New mutation in mitochondrial antioxidant gene offers new insights in the pathogenesis of a rare form of adrenal insufficiency
August 12, 2014
Familial gluocorticoid deficiency (FGD) is a rare, hereditary form of adrenal insufficiency characterised by resistance of the adrenal glands to stimulation by their trophic hormone, ACTH (adrenocoticotropic hormone). FGD patients typically present in infancy or early childhood with failure to thrive or seizures and prompt glucocorticoid replacement is essential to prevent or successfully manage a life-threatening adrenal crisis. Interestingly, no other organ dysfunction has been reported in these individuals. Until recently, this enigmatic condition had exclusively been attributed to mutations on the ACTH recepotor (MC2R) and its accessory protein (MRAP).

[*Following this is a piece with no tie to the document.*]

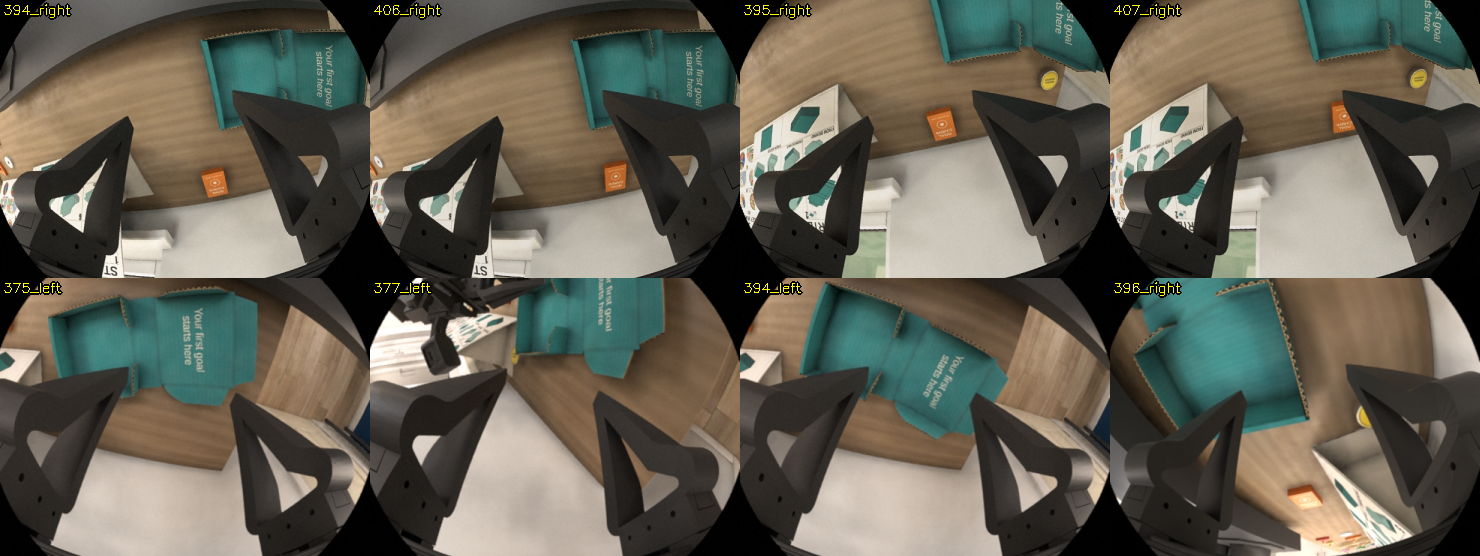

A recent study published in the Journal of Clinical Endocrinology and Metabolism reveals a new genetic link between FGD and inactivating mutations of a gene encoding a mitochondrial antioxidant protein, thioredoxin reductase 2 (TXNRD2). The study was based on whole exome sequencing of three affected individuals from a consanguineous family. Two years ago, the same group discovered a causal link between FGD and another mitochondrial antioxidant, Nicotinamide Nucleotide Transhydrogenase (NNT). Both TXNRD2 and NNT are crucial parts of the mitochondrial system which detoxifies reactive oxygen species (ROS), the harmful byproducts of aerobic metabolism. These findings underline the, hitherto unsuspected, importance of oxidative balance in adrenal physiology. Further research is required to delineate the complex interplay between ROS and steroidogenesis and explain the selective susceptibility of the adrenal glands to oxidative stress.